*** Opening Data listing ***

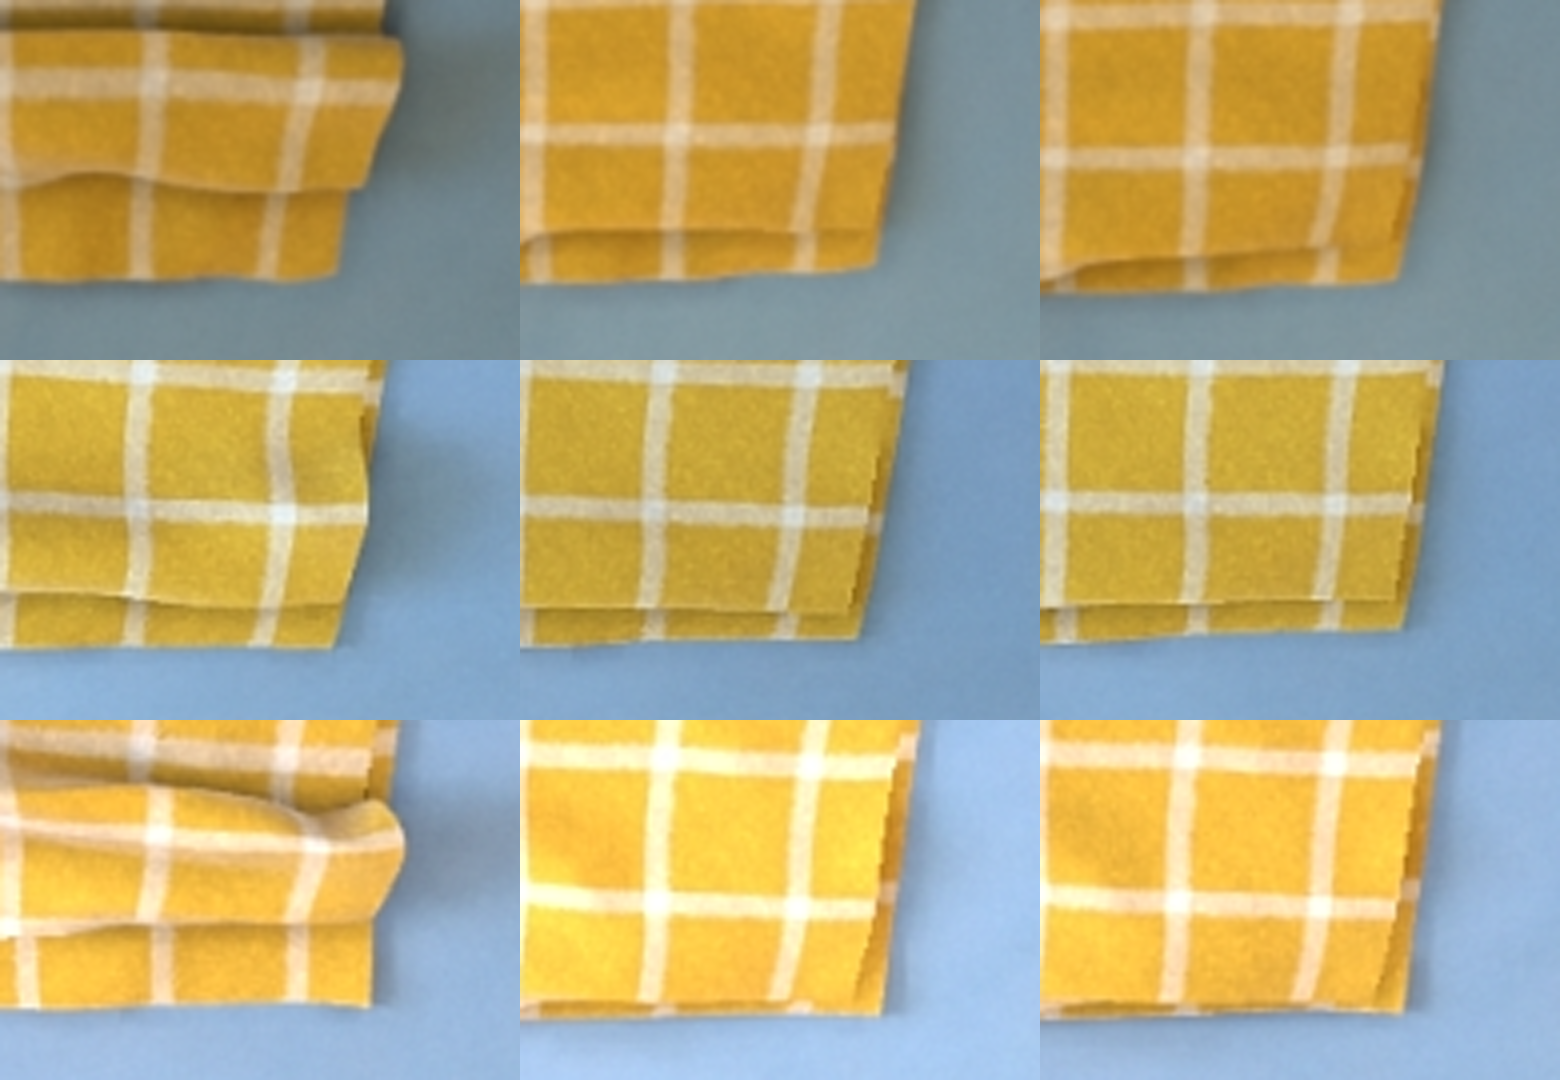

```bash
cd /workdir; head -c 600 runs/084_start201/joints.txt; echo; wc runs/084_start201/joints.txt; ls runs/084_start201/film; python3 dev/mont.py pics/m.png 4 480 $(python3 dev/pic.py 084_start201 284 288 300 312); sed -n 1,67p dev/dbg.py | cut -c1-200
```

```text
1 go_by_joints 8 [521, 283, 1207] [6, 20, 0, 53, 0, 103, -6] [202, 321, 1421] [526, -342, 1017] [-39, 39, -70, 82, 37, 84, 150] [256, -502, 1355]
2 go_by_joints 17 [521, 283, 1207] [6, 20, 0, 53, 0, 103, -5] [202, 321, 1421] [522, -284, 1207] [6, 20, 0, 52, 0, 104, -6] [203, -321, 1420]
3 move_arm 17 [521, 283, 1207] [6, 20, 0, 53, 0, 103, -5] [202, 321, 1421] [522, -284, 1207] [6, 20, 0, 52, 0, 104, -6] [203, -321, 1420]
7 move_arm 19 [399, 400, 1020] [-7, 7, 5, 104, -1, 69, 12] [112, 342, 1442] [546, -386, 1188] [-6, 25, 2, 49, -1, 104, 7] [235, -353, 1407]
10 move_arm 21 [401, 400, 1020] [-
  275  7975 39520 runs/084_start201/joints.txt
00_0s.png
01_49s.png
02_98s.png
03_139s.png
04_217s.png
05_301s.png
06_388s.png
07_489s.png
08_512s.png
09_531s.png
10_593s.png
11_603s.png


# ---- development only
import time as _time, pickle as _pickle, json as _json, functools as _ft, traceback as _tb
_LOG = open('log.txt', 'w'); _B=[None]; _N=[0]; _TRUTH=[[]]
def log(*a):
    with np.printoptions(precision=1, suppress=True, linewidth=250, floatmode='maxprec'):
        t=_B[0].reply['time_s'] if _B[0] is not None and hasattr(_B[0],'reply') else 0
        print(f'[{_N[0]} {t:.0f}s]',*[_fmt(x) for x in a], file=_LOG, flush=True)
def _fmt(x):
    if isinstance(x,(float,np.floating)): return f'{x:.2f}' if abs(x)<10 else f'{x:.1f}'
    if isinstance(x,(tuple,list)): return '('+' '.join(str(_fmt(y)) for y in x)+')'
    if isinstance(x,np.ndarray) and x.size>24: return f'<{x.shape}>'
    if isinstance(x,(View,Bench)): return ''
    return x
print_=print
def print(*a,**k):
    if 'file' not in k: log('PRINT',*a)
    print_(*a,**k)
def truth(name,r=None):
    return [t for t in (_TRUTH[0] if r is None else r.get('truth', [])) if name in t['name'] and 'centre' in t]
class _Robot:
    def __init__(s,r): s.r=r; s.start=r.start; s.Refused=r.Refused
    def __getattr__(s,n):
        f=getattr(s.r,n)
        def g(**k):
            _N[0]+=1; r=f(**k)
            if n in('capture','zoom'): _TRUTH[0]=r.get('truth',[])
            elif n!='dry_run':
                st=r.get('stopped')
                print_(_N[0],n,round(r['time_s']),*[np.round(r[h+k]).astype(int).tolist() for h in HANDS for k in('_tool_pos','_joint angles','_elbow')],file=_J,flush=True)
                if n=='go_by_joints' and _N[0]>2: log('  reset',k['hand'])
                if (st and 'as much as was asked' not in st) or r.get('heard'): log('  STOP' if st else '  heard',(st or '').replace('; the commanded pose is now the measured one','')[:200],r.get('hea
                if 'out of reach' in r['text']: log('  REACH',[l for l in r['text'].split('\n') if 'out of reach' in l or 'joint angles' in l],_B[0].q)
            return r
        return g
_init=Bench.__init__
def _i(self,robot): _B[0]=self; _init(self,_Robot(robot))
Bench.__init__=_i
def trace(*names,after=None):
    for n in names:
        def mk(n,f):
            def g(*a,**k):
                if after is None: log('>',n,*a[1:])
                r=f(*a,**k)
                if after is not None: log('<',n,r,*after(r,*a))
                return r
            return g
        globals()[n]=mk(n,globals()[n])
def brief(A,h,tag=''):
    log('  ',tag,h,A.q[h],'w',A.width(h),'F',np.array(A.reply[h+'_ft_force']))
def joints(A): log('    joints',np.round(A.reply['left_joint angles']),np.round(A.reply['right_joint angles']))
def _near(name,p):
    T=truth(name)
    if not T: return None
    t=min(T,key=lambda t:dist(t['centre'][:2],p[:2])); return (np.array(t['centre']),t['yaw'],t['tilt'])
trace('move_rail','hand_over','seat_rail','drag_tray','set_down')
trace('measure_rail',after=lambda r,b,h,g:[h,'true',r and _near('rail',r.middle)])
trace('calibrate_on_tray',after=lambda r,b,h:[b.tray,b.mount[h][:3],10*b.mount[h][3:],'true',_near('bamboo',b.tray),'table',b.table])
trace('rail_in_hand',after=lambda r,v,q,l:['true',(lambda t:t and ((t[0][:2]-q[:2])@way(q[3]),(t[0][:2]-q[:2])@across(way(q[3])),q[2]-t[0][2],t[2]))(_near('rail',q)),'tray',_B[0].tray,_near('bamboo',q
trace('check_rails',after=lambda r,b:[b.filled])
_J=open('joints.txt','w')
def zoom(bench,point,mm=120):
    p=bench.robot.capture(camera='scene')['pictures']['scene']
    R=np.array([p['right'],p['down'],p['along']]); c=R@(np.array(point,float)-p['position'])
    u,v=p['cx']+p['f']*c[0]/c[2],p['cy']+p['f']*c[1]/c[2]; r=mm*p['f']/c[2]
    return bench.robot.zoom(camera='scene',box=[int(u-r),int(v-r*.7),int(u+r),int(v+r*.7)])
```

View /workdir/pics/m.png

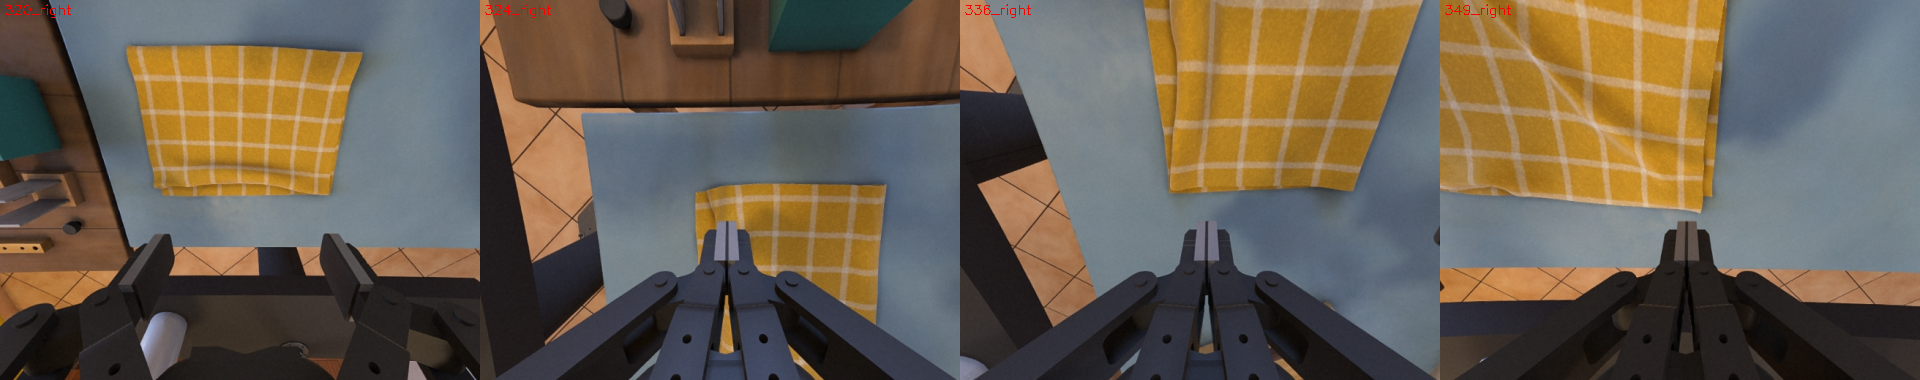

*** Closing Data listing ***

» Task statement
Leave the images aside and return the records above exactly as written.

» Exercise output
```bash
cd /workdir; head -c 600 runs/084_start201/joints.txt; echo; wc runs/084_start201/joints.txt; ls runs/084_start201/film; python3 dev/mont.py pics/m.png 4 480 $(python3 dev/pic.py 084_start201 284 288 300 312); sed -n 1,67p dev/dbg.py | cut -c1-200
```

```text
1 go_by_joints 8 [521, 283, 1207] [6, 20, 0, 53, 0, 103, -6] [202, 321, 1421] [526, -342, 1017] [-39, 39, -70, 82, 37, 84, 150] [256, -502, 1355]
2 go_by_joints 17 [521, 283, 1207] [6, 20, 0, 53, 0, 103, -5] [202, 321, 1421] [522, -284, 1207] [6, 20, 0, 52, 0, 104, -6] [203, -321, 1420]
3 move_arm 17 [521, 283, 1207] [6, 20, 0, 53, 0, 103, -5] [202, 321, 1421] [522, -284, 1207] [6, 20, 0, 52, 0, 104, -6] [203, -321, 1420]
7 move_arm 19 [399, 400, 1020] [-7, 7, 5, 104, -1, 69, 12] [112, 342, 1442] [546, -386, 1188] [-6, 25, 2, 49, -1, 104, 7] [235, -353, 1407]
10 move_arm 21 [401, 400, 1020] [-
  275  7975 39520 runs/084_start201/joints.txt
00_0s.png
01_49s.png
02_98s.png
03_139s.png
04_217s.png
05_301s.png
06_388s.png
07_489s.png
08_512s.png
09_531s.png
10_593s.png
11_603s.png


# ---- development only
import time as _time, pickle as _pickle, json as _json, functools as _ft, traceback as _tb
_LOG = open('log.txt', 'w'); _B=[None]; _N=[0]; _TRUTH=[[]]
def log(*a):
    with np.printoptions(precision=1, suppress=True, linewidth=250, floatmode='maxprec'):
        t=_B[0].reply['time_s'] if _B[0] is not None and hasattr(_B[0],'reply') else 0
        print(f'[{_N[0]} {t:.0f}s]',*[_fmt(x) for x in a], file=_LOG, flush=True)
def _fmt(x):
    if isinstance(x,(float,np.floating)): return f'{x:.2f}' if abs(x)<10 else f'{x:.1f}'
    if isinstance(x,(tuple,list)): return '('+' '.join(str(_fmt(y)) for y in x)+')'
    if isinstance(x,np.ndarray) and x.size>24: return f'<{x.shape}>'
    if isinstance(x,(View,Bench)): return ''
    return x
print_=print
def print(*a,**k):
    if 'file' not in k: log('PRINT',*a)
    print_(*a,**k)
def truth(name,r=None):
    return [t for t in (_TRUTH[0] if r is None else r.get('truth', [])) if name in t['name'] and 'centre' in t]
class _Robot:
    def __init__(s,r): s.r=r; s.start=r.start; s.Refused=r.Refused
    def __getattr__(s,n):
        f=getattr(s.r,n)
        def g(**k):
            _N[0]+=1; r=f(**k)
            if n in('capture','zoom'): _TRUTH[0]=r.get('truth',[])
            elif n!='dry_run':
                st=r.get('stopped')
                print_(_N[0],n,round(r['time_s']),*[np.round(r[h+k]).astype(int).tolist() for h in HANDS for k in('_tool_pos','_joint angles','_elbow')],file=_J,flush=True)
                if n=='go_by_joints' and _N[0]>2: log('  reset',k['hand'])
                if (st and 'as much as was asked' not in st) or r.get('heard'): log('  STOP' if st else '  heard',(st or '').replace('; the commanded pose is now the measured one','')[:200],r.get('hea
                if 'out of reach' in r['text']: log('  REACH',[l for l in r['text'].split('\n') if 'out of reach' in l or 'joint angles' in l],_B[0].q)
            return r
        return g
_init=Bench.__init__
def _i(self,robot): _B[0]=self; _init(self,_Robot(robot))
Bench.__init__=_i
def trace(*names,after=None):
    for n in names:
        def mk(n,f):
            def g(*a,**k):
                if after is None: log('>',n,*a[1:])
                r=f(*a,**k)
                if after is not None: log('<',n,r,*after(r,*a))
                return r
            return g
        globals()[n]=mk(n,globals()[n])
def brief(A,h,tag=''):
    log('  ',tag,h,A.q[h],'w',A.width(h),'F',np.array(A.reply[h+'_ft_force']))
def joints(A): log('    joints',np.round(A.reply['left_joint angles']),np.round(A.reply['right_joint angles']))
def _near(name,p):
    T=truth(name)
    if not T: return None
    t=min(T,key=lambda t:dist(t['centre'][:2],p[:2])); return (np.array(t['centre']),t['yaw'],t['tilt'])
trace('move_rail','hand_over','seat_rail','drag_tray','set_down')
trace('measure_rail',after=lambda r,b,h,g:[h,'true',r and _near('rail',r.middle)])
trace('calibrate_on_tray',after=lambda r,b,h:[b.tray,b.mount[h][:3],10*b.mount[h][3:],'true',_near('bamboo',b.tray),'table',b.table])
trace('rail_in_hand',after=lambda r,v,q,l:['true',(lambda t:t and ((t[0][:2]-q[:2])@way(q[3]),(t[0][:2]-q[:2])@across(way(q[3])),q[2]-t[0][2],t[2]))(_near('rail',q)),'tray',_B[0].tray,_near('bamboo',q
trace('check_rails',after=lambda r,b:[b.filled])
_J=open('joints.txt','w')
def zoom(bench,point,mm=120):
    p=bench.robot.capture(camera='scene')['pictures']['scene']
    R=np.array([p['right'],p['down'],p['along']]); c=R@(np.array(point,float)-p['position'])
    u,v=p['cx']+p['f']*c[0]/c[2],p['cy']+p['f']*c[1]/c[2]; r=mm*p['f']/c[2]
    return bench.robot.zoom(camera='scene',box=[int(u-r),int(v-r*.7),int(u+r),int(v+r*.7)])
```

View /workdir/pics/m.png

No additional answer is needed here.